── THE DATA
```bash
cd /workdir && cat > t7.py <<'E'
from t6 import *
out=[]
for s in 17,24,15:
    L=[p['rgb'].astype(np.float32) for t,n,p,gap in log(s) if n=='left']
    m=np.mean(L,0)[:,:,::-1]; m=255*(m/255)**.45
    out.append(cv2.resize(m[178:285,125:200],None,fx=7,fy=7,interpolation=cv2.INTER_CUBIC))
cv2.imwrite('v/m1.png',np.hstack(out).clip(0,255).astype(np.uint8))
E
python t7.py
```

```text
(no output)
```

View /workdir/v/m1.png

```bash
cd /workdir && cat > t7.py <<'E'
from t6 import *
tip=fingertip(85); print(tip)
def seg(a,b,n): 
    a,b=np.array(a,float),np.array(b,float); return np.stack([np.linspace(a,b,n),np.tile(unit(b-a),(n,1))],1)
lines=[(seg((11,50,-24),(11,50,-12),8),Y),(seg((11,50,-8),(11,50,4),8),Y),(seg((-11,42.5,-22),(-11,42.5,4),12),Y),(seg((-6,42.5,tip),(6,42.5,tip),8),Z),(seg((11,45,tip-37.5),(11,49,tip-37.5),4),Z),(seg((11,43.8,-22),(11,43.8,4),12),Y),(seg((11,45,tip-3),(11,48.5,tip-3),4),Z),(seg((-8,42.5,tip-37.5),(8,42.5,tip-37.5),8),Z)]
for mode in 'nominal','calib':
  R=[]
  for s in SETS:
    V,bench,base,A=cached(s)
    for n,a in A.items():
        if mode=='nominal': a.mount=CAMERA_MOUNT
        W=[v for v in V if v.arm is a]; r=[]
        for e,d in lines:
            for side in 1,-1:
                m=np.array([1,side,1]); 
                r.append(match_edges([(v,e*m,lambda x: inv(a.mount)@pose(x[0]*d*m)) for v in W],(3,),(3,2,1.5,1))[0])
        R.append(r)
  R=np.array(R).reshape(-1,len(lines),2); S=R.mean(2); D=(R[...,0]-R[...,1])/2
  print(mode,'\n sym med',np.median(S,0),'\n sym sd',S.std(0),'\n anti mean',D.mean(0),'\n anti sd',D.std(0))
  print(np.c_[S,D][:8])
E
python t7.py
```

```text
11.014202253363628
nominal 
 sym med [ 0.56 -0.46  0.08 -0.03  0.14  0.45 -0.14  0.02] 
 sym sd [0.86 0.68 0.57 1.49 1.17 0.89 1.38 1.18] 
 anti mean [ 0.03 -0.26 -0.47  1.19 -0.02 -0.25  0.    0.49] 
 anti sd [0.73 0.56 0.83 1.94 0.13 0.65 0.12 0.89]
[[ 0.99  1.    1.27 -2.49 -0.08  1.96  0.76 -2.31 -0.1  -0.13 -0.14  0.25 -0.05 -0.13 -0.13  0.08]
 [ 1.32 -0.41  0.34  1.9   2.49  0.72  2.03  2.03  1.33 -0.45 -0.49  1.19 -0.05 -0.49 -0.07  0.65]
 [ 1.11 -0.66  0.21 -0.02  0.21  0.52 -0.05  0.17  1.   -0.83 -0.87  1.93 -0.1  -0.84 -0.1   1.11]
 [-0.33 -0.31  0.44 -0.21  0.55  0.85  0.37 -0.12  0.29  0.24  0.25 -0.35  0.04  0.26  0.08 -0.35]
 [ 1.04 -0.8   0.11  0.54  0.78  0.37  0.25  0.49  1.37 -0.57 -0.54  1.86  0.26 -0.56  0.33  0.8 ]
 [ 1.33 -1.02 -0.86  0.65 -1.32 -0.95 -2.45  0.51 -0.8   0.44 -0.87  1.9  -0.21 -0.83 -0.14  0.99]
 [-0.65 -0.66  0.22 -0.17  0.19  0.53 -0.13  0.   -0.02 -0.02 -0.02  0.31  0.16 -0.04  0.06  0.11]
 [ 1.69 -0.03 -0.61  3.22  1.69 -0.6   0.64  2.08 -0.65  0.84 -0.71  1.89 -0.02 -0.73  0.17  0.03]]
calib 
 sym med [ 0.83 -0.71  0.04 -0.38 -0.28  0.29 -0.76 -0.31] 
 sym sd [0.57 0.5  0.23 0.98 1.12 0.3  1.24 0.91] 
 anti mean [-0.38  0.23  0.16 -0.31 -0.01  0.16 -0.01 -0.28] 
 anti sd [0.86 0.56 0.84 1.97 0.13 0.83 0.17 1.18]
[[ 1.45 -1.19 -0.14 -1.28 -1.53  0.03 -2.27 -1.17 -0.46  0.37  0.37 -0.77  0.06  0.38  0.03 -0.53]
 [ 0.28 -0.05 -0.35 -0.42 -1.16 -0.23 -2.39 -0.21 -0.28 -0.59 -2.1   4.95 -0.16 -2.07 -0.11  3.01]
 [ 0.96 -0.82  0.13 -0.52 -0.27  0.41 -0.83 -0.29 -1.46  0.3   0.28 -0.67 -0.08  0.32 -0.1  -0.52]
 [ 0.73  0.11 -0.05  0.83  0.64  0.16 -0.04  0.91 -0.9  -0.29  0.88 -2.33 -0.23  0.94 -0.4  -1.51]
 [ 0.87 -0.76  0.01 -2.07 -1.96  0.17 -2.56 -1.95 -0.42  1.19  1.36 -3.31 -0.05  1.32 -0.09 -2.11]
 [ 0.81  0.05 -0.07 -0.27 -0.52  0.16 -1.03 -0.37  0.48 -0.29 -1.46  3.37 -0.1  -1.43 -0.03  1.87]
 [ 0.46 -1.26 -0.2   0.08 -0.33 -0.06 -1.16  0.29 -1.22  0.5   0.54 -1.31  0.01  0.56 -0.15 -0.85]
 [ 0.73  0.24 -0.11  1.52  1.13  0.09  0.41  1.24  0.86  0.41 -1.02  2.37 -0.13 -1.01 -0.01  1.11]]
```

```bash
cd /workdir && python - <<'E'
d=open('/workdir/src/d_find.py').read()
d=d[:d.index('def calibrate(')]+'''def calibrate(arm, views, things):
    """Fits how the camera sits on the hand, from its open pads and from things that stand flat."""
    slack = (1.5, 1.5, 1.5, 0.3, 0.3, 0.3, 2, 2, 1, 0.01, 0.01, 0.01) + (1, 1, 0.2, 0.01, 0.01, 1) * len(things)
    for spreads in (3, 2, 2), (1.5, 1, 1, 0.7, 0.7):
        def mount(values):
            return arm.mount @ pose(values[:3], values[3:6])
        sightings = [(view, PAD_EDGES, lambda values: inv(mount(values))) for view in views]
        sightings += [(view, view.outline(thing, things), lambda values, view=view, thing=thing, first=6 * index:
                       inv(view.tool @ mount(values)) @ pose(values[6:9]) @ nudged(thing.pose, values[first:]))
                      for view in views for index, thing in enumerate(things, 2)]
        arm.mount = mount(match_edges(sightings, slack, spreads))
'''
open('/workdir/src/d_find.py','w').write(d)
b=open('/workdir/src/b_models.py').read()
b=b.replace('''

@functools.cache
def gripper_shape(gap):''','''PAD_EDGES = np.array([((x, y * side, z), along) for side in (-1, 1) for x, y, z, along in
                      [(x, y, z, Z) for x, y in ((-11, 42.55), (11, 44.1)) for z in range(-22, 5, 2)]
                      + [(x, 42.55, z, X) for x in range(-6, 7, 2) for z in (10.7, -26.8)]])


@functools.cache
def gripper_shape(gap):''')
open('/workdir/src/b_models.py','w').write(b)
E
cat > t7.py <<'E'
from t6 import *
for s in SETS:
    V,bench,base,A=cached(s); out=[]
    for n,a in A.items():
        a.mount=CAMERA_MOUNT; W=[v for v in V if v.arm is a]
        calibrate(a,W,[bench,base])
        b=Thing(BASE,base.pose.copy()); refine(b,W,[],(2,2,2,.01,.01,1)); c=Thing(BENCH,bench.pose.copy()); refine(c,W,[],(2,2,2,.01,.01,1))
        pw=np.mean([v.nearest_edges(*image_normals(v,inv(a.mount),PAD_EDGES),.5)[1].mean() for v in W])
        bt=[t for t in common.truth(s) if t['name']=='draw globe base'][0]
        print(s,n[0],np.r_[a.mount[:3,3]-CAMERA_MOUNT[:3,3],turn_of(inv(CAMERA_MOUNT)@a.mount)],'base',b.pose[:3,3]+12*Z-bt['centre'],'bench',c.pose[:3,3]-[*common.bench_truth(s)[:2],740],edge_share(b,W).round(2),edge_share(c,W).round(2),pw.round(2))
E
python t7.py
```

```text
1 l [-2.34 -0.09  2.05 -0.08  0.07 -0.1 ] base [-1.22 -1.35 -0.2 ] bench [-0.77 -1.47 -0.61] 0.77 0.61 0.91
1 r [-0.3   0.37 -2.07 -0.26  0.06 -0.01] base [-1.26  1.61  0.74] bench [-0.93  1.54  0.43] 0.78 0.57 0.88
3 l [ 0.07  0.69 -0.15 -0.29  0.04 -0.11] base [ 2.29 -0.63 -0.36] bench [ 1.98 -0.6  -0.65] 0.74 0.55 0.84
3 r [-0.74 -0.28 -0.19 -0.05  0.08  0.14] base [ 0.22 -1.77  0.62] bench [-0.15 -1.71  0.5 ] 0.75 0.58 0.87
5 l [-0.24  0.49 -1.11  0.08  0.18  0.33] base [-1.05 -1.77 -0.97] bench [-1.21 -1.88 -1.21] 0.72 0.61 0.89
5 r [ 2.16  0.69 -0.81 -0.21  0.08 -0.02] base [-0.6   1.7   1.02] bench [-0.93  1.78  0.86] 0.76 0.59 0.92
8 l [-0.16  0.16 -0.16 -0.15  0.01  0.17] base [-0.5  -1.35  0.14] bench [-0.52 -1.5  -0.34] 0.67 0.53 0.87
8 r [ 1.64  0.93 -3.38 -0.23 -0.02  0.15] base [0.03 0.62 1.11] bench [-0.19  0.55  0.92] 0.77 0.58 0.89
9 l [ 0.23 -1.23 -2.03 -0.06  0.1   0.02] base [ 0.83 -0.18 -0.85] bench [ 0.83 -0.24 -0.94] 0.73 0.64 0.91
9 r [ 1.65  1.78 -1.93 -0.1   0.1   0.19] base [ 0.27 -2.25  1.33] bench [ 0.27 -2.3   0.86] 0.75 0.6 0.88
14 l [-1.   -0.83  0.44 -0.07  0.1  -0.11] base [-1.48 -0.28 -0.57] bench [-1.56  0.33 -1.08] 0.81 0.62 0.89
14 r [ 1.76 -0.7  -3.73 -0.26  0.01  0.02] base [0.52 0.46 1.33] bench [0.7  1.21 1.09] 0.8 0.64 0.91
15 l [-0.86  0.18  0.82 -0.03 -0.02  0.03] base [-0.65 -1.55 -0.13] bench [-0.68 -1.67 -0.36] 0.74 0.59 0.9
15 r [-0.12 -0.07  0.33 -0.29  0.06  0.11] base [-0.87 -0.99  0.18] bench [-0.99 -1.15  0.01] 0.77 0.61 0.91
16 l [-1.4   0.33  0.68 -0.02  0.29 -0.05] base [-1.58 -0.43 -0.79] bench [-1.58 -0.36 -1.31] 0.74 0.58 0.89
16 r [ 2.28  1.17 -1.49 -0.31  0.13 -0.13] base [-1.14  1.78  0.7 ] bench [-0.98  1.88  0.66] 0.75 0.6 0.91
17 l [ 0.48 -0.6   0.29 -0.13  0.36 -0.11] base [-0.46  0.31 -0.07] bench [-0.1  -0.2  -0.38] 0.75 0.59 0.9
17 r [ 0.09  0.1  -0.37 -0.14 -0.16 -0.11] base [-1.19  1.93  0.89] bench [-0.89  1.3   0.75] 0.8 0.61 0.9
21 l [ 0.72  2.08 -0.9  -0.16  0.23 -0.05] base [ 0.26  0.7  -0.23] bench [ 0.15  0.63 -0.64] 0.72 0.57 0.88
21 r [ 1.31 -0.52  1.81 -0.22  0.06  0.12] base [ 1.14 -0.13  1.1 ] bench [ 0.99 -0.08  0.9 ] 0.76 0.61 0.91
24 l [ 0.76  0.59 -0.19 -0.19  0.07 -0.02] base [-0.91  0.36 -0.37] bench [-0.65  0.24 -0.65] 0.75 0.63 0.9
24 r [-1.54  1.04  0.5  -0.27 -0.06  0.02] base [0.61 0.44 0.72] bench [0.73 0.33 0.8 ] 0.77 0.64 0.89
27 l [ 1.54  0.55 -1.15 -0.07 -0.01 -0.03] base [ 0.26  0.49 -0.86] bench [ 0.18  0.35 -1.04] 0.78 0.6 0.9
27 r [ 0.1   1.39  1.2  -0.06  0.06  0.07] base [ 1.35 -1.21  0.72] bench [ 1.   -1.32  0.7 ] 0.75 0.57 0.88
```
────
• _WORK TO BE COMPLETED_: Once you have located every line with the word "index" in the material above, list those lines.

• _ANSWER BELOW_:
d=d[:d.index('def calibrate(')]+'''def calibrate(arm, views, things):
        sightings += [(view, view.outline(thing, things), lambda values, view=view, thing=thing, first=6 * index:
                      for view in views for index, thing in enumerate(things, 2)]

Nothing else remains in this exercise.